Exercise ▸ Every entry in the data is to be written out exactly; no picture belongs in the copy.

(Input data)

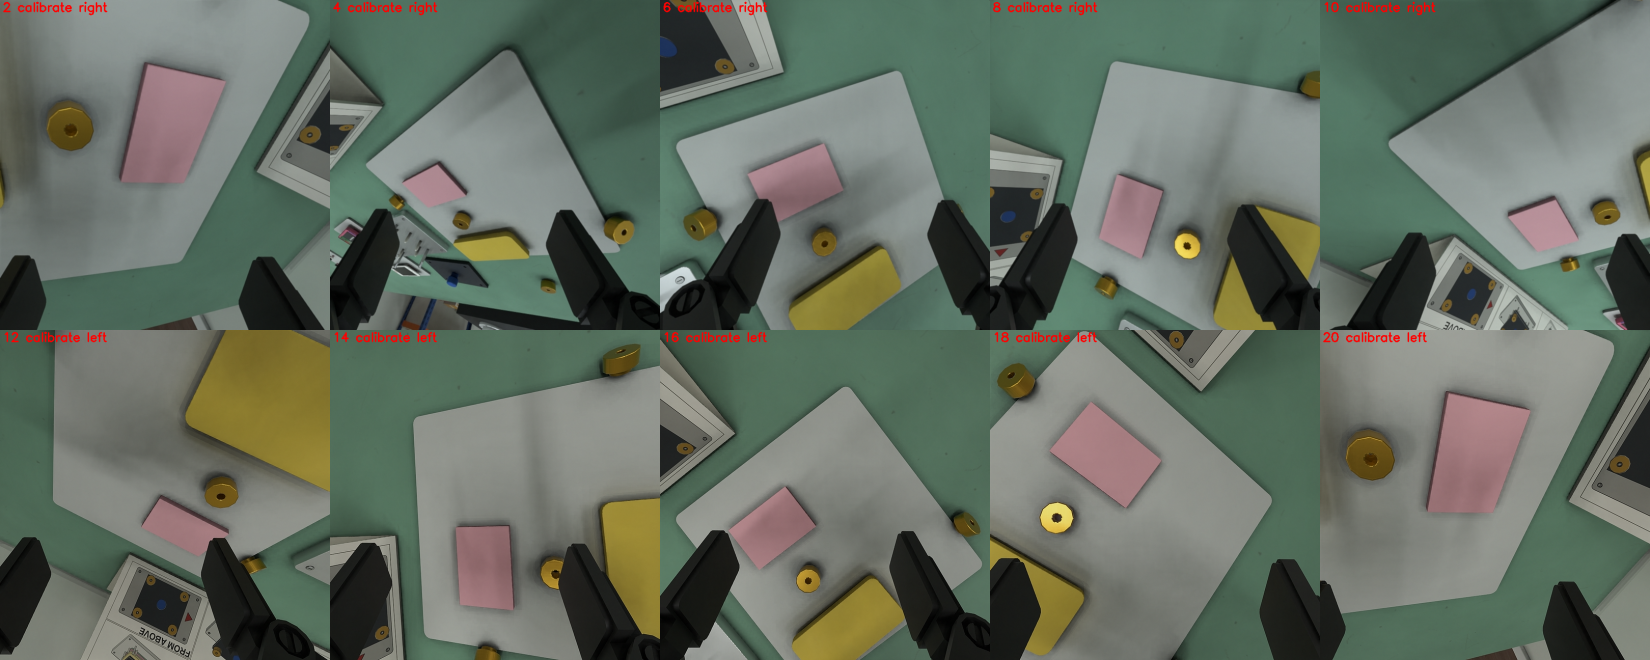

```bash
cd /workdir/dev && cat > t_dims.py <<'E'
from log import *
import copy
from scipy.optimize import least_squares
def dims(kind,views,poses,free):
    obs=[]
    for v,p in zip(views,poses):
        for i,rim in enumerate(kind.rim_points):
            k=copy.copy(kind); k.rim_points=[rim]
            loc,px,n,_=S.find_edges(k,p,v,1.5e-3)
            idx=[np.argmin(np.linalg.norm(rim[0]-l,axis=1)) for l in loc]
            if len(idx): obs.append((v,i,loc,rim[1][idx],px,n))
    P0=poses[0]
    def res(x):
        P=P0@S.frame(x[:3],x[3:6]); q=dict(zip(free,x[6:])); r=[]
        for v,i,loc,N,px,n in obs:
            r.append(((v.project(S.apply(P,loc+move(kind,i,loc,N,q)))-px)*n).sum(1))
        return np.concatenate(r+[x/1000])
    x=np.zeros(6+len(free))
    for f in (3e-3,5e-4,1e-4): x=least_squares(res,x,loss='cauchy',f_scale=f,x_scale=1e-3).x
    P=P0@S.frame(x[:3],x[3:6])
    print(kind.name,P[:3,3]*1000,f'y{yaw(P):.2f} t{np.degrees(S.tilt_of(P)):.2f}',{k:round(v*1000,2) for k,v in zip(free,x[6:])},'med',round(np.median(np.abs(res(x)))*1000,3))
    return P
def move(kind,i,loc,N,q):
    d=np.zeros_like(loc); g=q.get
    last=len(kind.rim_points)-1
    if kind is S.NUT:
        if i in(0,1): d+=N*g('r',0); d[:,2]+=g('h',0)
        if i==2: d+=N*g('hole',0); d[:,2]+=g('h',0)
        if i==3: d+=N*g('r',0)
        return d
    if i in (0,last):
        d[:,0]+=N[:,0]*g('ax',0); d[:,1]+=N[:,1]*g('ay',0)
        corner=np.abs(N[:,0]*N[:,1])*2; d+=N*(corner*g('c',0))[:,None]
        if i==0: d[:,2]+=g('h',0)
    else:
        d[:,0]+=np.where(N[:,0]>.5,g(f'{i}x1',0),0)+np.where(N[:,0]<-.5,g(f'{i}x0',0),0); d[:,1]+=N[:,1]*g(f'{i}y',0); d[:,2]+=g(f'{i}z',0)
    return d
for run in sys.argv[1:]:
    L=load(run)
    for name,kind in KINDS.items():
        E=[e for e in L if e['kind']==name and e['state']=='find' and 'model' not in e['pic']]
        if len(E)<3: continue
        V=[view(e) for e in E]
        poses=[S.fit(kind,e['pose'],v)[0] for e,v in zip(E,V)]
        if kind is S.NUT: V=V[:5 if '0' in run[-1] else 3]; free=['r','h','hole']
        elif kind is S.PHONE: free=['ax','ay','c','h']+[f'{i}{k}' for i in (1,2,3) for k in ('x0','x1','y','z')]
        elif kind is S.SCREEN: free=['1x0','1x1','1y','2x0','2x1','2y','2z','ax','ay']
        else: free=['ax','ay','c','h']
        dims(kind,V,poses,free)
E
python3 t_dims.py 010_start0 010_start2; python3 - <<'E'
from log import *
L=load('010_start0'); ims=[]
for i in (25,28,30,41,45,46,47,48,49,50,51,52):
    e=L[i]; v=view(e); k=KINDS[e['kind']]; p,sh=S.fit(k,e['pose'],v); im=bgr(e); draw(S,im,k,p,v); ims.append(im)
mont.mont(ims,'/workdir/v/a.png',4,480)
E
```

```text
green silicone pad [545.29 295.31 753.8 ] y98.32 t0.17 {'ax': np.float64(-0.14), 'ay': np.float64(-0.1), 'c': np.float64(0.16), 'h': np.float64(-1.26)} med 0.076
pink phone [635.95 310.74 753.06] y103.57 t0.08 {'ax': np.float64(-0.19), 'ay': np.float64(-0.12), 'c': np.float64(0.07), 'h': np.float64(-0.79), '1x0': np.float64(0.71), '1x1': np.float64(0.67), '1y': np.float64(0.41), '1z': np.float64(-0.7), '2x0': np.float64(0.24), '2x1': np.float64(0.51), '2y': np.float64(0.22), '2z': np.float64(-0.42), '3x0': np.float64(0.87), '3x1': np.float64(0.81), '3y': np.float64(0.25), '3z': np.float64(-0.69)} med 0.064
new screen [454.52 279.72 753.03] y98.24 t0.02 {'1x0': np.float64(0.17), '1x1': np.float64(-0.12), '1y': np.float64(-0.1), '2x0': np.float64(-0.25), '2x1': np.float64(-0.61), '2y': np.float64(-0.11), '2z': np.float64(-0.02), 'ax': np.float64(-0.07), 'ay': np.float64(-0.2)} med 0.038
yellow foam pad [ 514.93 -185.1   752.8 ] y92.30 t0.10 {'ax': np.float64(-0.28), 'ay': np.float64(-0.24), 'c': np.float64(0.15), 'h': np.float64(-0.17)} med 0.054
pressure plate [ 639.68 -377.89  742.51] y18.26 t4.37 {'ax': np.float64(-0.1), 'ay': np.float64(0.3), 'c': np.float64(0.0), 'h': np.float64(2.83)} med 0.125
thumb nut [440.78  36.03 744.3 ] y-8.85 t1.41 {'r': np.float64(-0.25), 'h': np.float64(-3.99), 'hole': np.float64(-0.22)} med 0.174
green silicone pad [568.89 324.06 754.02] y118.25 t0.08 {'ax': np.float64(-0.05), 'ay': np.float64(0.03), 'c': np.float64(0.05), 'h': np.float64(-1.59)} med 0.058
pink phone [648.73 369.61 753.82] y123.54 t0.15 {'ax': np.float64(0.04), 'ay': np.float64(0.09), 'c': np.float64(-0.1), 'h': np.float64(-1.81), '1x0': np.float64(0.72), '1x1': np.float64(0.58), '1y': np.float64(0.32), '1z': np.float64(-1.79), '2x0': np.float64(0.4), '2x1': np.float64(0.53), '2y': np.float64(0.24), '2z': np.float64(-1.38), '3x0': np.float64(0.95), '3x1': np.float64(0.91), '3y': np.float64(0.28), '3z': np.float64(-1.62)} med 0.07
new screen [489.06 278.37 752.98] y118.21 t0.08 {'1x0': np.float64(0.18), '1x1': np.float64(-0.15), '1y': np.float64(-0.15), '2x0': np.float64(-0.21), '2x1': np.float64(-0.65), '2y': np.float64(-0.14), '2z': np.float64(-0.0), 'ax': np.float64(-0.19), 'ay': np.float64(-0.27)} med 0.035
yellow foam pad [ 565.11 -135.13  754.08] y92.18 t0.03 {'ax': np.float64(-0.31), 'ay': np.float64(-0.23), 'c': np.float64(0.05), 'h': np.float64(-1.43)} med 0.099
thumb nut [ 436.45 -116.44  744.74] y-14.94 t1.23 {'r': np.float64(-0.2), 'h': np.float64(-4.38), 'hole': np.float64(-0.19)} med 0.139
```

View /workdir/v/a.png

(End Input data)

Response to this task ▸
```bash
cd /workdir/dev && cat > t_dims.py <<'E'
from log import *
import copy
from scipy.optimize import least_squares
def dims(kind,views,poses,free):
    obs=[]
    for v,p in zip(views,poses):
        for i,rim in enumerate(kind.rim_points):
            k=copy.copy(kind); k.rim_points=[rim]
            loc,px,n,_=S.find_edges(k,p,v,1.5e-3)
            idx=[np.argmin(np.linalg.norm(rim[0]-l,axis=1)) for l in loc]
            if len(idx): obs.append((v,i,loc,rim[1][idx],px,n))
    P0=poses[0]
    def res(x):
        P=P0@S.frame(x[:3],x[3:6]); q=dict(zip(free,x[6:])); r=[]
        for v,i,loc,N,px,n in obs:
            r.append(((v.project(S.apply(P,loc+move(kind,i,loc,N,q)))-px)*n).sum(1))
        return np.concatenate(r+[x/1000])
    x=np.zeros(6+len(free))
    for f in (3e-3,5e-4,1e-4): x=least_squares(res,x,loss='cauchy',f_scale=f,x_scale=1e-3).x
    P=P0@S.frame(x[:3],x[3:6])
    print(kind.name,P[:3,3]*1000,f'y{yaw(P):.2f} t{np.degrees(S.tilt_of(P)):.2f}',{k:round(v*1000,2) for k,v in zip(free,x[6:])},'med',round(np.median(np.abs(res(x)))*1000,3))
    return P
def move(kind,i,loc,N,q):
    d=np.zeros_like(loc); g=q.get
    last=len(kind.rim_points)-1
    if kind is S.NUT:
        if i in(0,1): d+=N*g('r',0); d[:,2]+=g('h',0)
        if i==2: d+=N*g('hole',0); d[:,2]+=g('h',0)
        if i==3: d+=N*g('r',0)
        return d
    if i in (0,last):
        d[:,0]+=N[:,0]*g('ax',0); d[:,1]+=N[:,1]*g('ay',0)
        corner=np.abs(N[:,0]*N[:,1])*2; d+=N*(corner*g('c',0))[:,None]
        if i==0: d[:,2]+=g('h',0)
    else:
        d[:,0]+=np.where(N[:,0]>.5,g(f'{i}x1',0),0)+np.where(N[:,0]<-.5,g(f'{i}x0',0),0); d[:,1]+=N[:,1]*g(f'{i}y',0); d[:,2]+=g(f'{i}z',0)
    return d
for run in sys.argv[1:]:
    L=load(run)
    for name,kind in KINDS.items():
        E=[e for e in L if e['kind']==name and e['state']=='find' and 'model' not in e['pic']]
        if len(E)<3: continue
        V=[view(e) for e in E]
        poses=[S.fit(kind,e['pose'],v)[0] for e,v in zip(E,V)]
        if kind is S.NUT: V=V[:5 if '0' in run[-1] else 3]; free=['r','h','hole']
        elif kind is S.PHONE: free=['ax','ay','c','h']+[f'{i}{k}' for i in (1,2,3) for k in ('x0','x1','y','z')]
        elif kind is S.SCREEN: free=['1x0','1x1','1y','2x0','2x1','2y','2z','ax','ay']
        else: free=['ax','ay','c','h']
        dims(kind,V,poses,free)
E
python3 t_dims.py 010_start0 010_start2; python3 - <<'E'
from log import *
L=load('010_start0'); ims=[]
for i in (25,28,30,41,45,46,47,48,49,50,51,52):
    e=L[i]; v=view(e); k=KINDS[e['kind']]; p,sh=S.fit(k,e['pose'],v); im=bgr(e); draw(S,im,k,p,v); ims.append(im)
mont.mont(ims,'/workdir/v/a.png',4,480)
E
```

```text
green silicone pad [545.29 295.31 753.8 ] y98.32 t0.17 {'ax': np.float64(-0.14), 'ay': np.float64(-0.1), 'c': np.float64(0.16), 'h': np.float64(-1.26)} med 0.076
pink phone [635.95 310.74 753.06] y103.57 t0.08 {'ax': np.float64(-0.19), 'ay': np.float64(-0.12), 'c': np.float64(0.07), 'h': np.float64(-0.79), '1x0': np.float64(0.71), '1x1': np.float64(0.67), '1y': np.float64(0.41), '1z': np.float64(-0.7), '2x0': np.float64(0.24), '2x1': np.float64(0.51), '2y': np.float64(0.22), '2z': np.float64(-0.42), '3x0': np.float64(0.87), '3x1': np.float64(0.81), '3y': np.float64(0.25), '3z': np.float64(-0.69)} med 0.064
new screen [454.52 279.72 753.03] y98.24 t0.02 {'1x0': np.float64(0.17), '1x1': np.float64(-0.12), '1y': np.float64(-0.1), '2x0': np.float64(-0.25), '2x1': np.float64(-0.61), '2y': np.float64(-0.11), '2z': np.float64(-0.02), 'ax': np.float64(-0.07), 'ay': np.float64(-0.2)} med 0.038
yellow foam pad [ 514.93 -185.1   752.8 ] y92.30 t0.10 {'ax': np.float64(-0.28), 'ay': np.float64(-0.24), 'c': np.float64(0.15), 'h': np.float64(-0.17)} med 0.054
pressure plate [ 639.68 -377.89  742.51] y18.26 t4.37 {'ax': np.float64(-0.1), 'ay': np.float64(0.3), 'c': np.float64(0.0), 'h': np.float64(2.83)} med 0.125
thumb nut [440.78  36.03 744.3 ] y-8.85 t1.41 {'r': np.float64(-0.25), 'h': np.float64(-3.99), 'hole': np.float64(-0.22)} med 0.174
green silicone pad [568.89 324.06 754.02] y118.25 t0.08 {'ax': np.float64(-0.05), 'ay': np.float64(0.03), 'c': np.float64(0.05), 'h': np.float64(-1.59)} med 0.058
pink phone [648.73 369.61 753.82] y123.54 t0.15 {'ax': np.float64(0.04), 'ay': np.float64(0.09), 'c': np.float64(-0.1), 'h': np.float64(-1.81), '1x0': np.float64(0.72), '1x1': np.float64(0.58), '1y': np.float64(0.32), '1z': np.float64(-1.79), '2x0': np.float64(0.4), '2x1': np.float64(0.53), '2y': np.float64(0.24), '2z': np.float64(-1.38), '3x0': np.float64(0.95), '3x1': np.float64(0.91), '3y': np.float64(0.28), '3z': np.float64(-1.62)} med 0.07
new screen [489.06 278.37 752.98] y118.21 t0.08 {'1x0': np.float64(0.18), '1x1': np.float64(-0.15), '1y': np.float64(-0.15), '2x0': np.float64(-0.21), '2x1': np.float64(-0.65), '2y': np.float64(-0.14), '2z': np.float64(-0.0), 'ax': np.float64(-0.19), 'ay': np.float64(-0.27)} med 0.035
yellow foam pad [ 565.11 -135.13  754.08] y92.18 t0.03 {'ax': np.float64(-0.31), 'ay': np.float64(-0.23), 'c': np.float64(0.05), 'h': np.float64(-1.43)} med 0.099
thumb nut [ 436.45 -116.44  744.74] y-14.94 t1.23 {'r': np.float64(-0.2), 'h': np.float64(-4.38), 'hole': np.float64(-0.19)} med 0.139
```

View /workdir/v/a.png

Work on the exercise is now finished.